The client ships with Log4j bindings and supports JSON and standard logging. The default log4j properties that it uses:
# Log to console
appender.console.type = Console
appender.console.name = LogToConsole
appender.console.layout.type = PatternLayout
appender.console.layout.pattern = [%-5level] %d{yyyy-MM-dd HH:mm:ss.SSS} [%t] %c{1} - %msg%n
# Log to console as JSON
appender.json.type = Console
appender.json.name = LogInJSON
appender.json.layout.type = JsonLayout
appender.json.layout.complete = true
appender.json.layout.compact = false
rootLogger.level = info
rootLogger.appenderRef.stdout.ref = LogInJSON
By default, LogInJSON
is enabled. However, you can customtize all of this by providing these configurations prefixed with monitoring.lag.logging.
. For example, to enable the standard logging, you will need to
add this config monitoring.lag.logging.rootLogger.appenderRef.stdout.ref=LogToConsole
or as environment variable: monitoring_lag_logging_rootLogger_appenderRef_stdout_ref=LogToConsole
.
Note: When configuring the logging through the environment variables, note that the configuration are case sensitive.

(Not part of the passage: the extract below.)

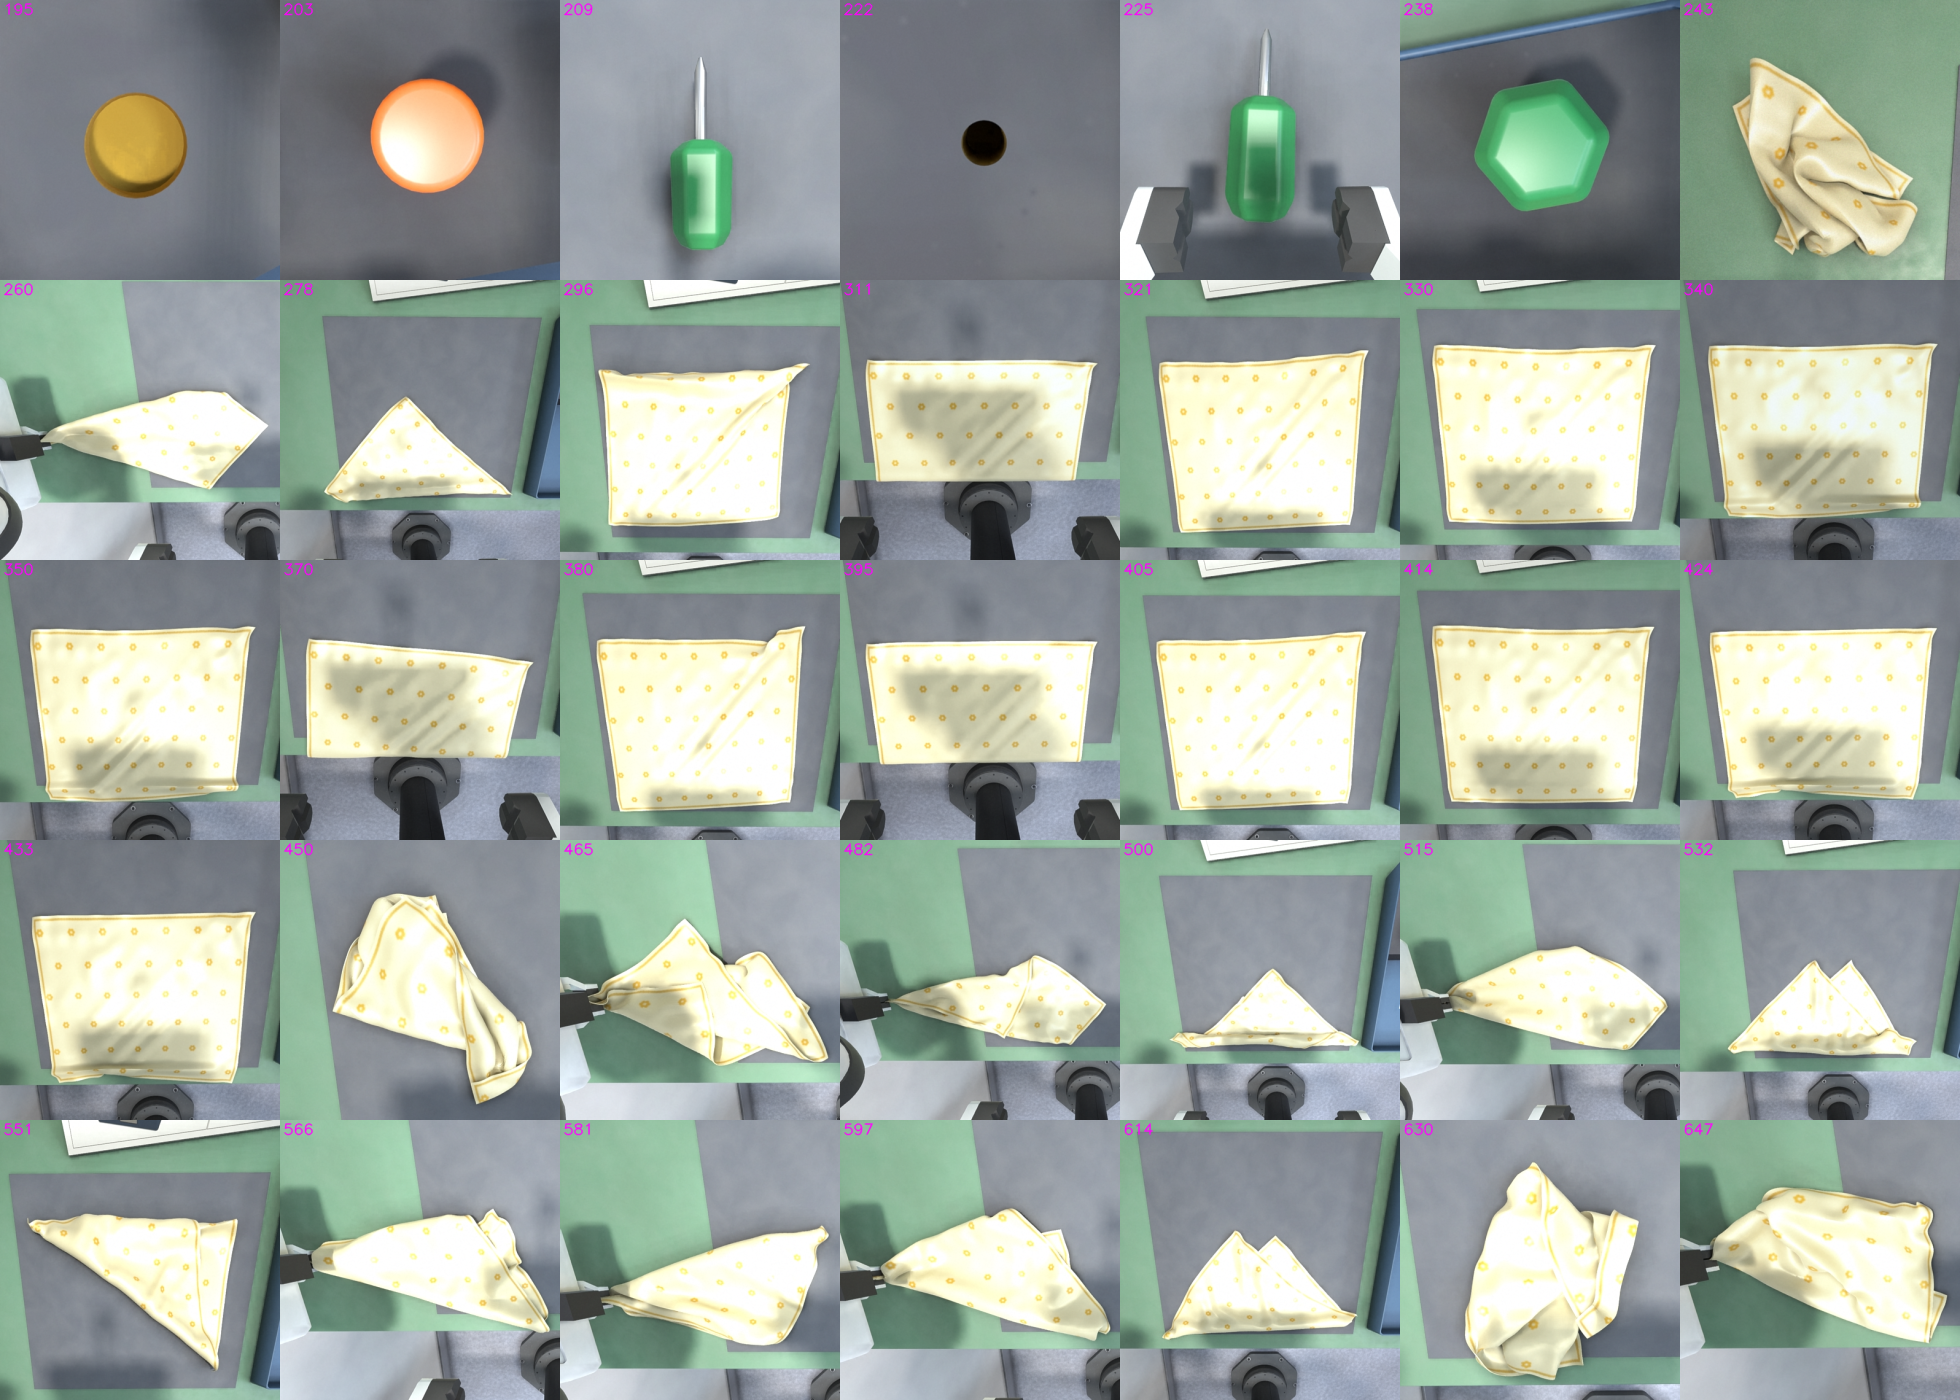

If you want to use this client embedded into your application, you can achieve that by adding a dependency to this tool in your pom.xml
or gradle.build
as explained below:
<dependency>
<groupId>com.omarsmak.kafka</groupId>
<artifactId>consumer-lag-monitoring</artifactId>
<version>0.1.1</version>
</dependency>
compile 'com.omarsmak.kafka:consumer-lag-monitoring:0.1.1'
import com.omarsmak.kafka.consumer.lag.monitoring.client.KafkaConsumerLagClient;
import com.omarsmak.kafka.consumer.lag.monitoring.client.KafkaConsumerLagClientFactory;
import org.apache.kafka.clients.admin.AdminClientConfig;
import java.util.Properties;
public class ConsumerLagClientTest {
public static void main(String[] args){
// Create a Properties object to hold the Kafka bootstrap servers
final Properties properties = new Properties();
properties.setProperty(AdminClientConfig.BOOTSTRAP_SERVERS_CONFIG, "kafka1:9092");
// Create the client, we will use the Java client
final KafkaConsumerLagClient kafkaConsumerLagClient = KafkaConsumerLagClientFactory.create(properties);
// Print the lag of a Kafka consumer
System.out.println(kafkaConsumerLagClient.getConsumerLag("awesome-consumer"));
}
}
import com.omarsmak.kafka.consumer.lag.monitoring.client.KafkaConsumerLagClientFactory
import org.apache.kafka.clients.admin.AdminClientConfig
import java.util.Properties
object ConsumerLagClientTest {
@JvmStatic
fun main(arg: Array<String>) {
// Create a Properties object to hold the Kafka bootstrap servers
val properties = Properties().apply {
this[AdminClientConfig.BOOTSTRAP_SERVERS_CONFIG] = "kafka1:9092"
}
// Create the client, we will use the Kafka AdminClient Java client
val kafkaConsumerLagClient = KafkaConsumerLagClientFactory.create(properties)
// Print the lag of a Kafka consumer
println(kafkaConsumerLagClient.getConsumerLag("awesome-consumer"))
}
}
Run ./gradlew clean build
on the top project folder which is as result, it will run all tests and build the Uber jar.